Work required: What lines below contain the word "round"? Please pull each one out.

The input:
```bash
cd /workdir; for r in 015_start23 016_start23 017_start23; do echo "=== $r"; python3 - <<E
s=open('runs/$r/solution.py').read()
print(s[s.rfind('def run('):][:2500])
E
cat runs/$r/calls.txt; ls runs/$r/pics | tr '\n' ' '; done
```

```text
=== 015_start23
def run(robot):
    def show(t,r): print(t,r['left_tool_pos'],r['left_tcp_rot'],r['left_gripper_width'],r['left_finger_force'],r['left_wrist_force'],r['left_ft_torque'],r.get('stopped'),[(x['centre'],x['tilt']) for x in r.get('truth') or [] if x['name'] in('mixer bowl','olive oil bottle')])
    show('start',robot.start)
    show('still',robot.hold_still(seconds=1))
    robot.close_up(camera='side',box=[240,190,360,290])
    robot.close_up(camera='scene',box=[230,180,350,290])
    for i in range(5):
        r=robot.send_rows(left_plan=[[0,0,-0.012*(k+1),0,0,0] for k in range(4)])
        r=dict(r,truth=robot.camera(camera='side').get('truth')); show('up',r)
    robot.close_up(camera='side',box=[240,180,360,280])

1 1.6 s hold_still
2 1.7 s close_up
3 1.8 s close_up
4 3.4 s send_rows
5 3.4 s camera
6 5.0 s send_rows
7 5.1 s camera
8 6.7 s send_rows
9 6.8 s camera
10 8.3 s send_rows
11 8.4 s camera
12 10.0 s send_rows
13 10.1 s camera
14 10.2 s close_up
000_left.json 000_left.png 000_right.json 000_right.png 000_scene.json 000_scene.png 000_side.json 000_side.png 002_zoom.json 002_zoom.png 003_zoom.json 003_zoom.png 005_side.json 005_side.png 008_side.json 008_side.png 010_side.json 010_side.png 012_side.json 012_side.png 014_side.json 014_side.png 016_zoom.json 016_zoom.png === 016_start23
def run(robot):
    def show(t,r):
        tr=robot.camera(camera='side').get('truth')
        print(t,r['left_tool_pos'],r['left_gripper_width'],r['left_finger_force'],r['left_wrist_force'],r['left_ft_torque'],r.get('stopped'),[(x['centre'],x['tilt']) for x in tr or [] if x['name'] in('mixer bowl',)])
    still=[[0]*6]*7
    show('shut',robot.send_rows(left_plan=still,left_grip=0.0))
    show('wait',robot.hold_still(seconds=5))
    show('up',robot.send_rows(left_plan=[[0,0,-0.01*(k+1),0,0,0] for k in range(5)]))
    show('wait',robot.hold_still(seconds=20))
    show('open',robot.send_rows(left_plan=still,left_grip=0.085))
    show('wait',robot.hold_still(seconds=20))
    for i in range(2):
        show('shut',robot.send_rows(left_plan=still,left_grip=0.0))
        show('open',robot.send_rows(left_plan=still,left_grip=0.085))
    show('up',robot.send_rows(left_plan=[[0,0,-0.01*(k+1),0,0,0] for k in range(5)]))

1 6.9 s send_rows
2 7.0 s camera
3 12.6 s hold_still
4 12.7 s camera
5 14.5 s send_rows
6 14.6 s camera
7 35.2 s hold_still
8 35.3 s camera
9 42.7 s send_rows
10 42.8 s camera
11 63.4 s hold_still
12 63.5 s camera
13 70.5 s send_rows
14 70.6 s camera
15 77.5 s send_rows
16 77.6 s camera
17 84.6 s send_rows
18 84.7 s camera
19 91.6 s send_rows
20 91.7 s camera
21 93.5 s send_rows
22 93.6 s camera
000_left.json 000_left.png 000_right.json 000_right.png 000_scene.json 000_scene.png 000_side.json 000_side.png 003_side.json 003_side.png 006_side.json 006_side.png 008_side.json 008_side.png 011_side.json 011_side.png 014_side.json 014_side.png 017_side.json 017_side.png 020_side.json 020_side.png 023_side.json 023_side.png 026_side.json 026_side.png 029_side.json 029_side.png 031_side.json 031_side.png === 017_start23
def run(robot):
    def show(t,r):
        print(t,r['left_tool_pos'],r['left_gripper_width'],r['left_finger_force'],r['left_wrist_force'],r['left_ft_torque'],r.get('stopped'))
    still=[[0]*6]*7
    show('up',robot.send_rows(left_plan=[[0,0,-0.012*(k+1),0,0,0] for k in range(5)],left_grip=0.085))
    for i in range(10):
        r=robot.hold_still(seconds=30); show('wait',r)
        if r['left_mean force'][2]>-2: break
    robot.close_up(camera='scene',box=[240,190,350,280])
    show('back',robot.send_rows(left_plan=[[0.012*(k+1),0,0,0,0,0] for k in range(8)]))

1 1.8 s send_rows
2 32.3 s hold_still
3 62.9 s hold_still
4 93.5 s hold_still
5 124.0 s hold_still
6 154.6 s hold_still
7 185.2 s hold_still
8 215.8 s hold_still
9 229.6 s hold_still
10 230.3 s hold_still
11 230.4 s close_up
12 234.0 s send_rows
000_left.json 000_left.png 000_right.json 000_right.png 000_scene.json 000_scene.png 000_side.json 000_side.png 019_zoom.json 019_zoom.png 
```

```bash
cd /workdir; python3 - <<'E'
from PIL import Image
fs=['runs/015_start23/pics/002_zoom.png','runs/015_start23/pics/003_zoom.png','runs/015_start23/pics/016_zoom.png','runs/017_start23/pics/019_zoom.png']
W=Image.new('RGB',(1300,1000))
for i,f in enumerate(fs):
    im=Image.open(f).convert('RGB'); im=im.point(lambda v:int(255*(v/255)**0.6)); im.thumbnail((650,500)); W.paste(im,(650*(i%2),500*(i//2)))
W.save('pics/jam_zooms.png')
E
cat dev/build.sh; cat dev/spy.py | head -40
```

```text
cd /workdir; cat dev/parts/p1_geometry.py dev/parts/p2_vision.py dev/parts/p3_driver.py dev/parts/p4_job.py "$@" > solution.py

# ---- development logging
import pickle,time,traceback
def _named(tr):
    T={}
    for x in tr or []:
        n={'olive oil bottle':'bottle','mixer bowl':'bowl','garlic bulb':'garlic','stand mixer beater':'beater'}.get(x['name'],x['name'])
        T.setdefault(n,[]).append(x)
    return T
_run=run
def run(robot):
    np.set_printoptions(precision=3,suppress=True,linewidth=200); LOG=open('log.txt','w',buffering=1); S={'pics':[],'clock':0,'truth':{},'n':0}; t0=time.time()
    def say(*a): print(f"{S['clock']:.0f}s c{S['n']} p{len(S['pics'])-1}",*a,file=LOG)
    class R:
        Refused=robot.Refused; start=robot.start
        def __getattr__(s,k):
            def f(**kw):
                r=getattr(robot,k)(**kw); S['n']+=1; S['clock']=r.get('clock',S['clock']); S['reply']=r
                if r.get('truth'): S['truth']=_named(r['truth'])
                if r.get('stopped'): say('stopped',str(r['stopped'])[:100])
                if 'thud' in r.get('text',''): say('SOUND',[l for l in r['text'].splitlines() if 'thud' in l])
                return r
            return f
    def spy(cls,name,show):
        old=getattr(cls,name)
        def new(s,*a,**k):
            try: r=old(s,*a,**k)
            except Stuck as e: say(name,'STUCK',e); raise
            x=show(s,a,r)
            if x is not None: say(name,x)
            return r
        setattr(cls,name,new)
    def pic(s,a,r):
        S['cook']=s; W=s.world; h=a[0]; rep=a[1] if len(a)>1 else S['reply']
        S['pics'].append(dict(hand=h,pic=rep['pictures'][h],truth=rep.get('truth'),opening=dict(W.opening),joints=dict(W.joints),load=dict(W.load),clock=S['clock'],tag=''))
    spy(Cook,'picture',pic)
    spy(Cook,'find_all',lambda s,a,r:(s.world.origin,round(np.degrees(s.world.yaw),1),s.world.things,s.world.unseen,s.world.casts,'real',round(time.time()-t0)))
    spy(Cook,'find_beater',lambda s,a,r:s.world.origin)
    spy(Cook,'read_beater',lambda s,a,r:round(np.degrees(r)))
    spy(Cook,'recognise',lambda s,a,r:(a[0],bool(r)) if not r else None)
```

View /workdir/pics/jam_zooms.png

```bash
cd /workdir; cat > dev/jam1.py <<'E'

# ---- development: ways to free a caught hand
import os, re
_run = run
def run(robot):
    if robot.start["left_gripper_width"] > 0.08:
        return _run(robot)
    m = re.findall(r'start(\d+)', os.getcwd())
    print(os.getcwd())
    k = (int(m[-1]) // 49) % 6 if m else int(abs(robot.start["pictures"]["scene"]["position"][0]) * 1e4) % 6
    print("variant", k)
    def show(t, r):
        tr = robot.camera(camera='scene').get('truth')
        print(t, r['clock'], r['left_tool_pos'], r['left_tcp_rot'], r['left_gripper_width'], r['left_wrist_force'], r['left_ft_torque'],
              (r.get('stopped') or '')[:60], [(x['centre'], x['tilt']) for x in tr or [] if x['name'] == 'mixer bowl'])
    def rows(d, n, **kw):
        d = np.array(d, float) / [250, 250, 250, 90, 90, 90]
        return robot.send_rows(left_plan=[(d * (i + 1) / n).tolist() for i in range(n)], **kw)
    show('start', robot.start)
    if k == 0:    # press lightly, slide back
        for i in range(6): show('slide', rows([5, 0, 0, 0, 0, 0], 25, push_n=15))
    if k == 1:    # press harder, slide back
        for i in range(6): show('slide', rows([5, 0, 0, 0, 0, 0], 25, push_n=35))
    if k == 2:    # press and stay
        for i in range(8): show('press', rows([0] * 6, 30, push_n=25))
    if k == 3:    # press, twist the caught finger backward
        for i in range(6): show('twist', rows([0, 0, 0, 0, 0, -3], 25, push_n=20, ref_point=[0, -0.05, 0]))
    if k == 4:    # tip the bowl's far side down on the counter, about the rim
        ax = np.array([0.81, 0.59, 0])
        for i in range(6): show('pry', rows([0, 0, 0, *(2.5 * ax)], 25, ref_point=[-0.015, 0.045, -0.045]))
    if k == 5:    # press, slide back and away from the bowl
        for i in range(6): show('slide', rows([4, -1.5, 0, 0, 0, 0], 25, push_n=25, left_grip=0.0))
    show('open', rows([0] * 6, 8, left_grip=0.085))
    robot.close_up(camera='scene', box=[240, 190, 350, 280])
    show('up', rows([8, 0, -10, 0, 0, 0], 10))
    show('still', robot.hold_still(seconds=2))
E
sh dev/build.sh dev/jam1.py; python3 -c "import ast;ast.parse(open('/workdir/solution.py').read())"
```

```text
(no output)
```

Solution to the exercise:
    spy(Cook,'find_all',lambda s,a,r:(s.world.origin,round(np.degrees(s.world.yaw),1),s.world.things,s.world.unseen,s.world.casts,'real',round(time.time()-t0)))
    spy(Cook,'read_beater',lambda s,a,r:round(np.degrees(r)))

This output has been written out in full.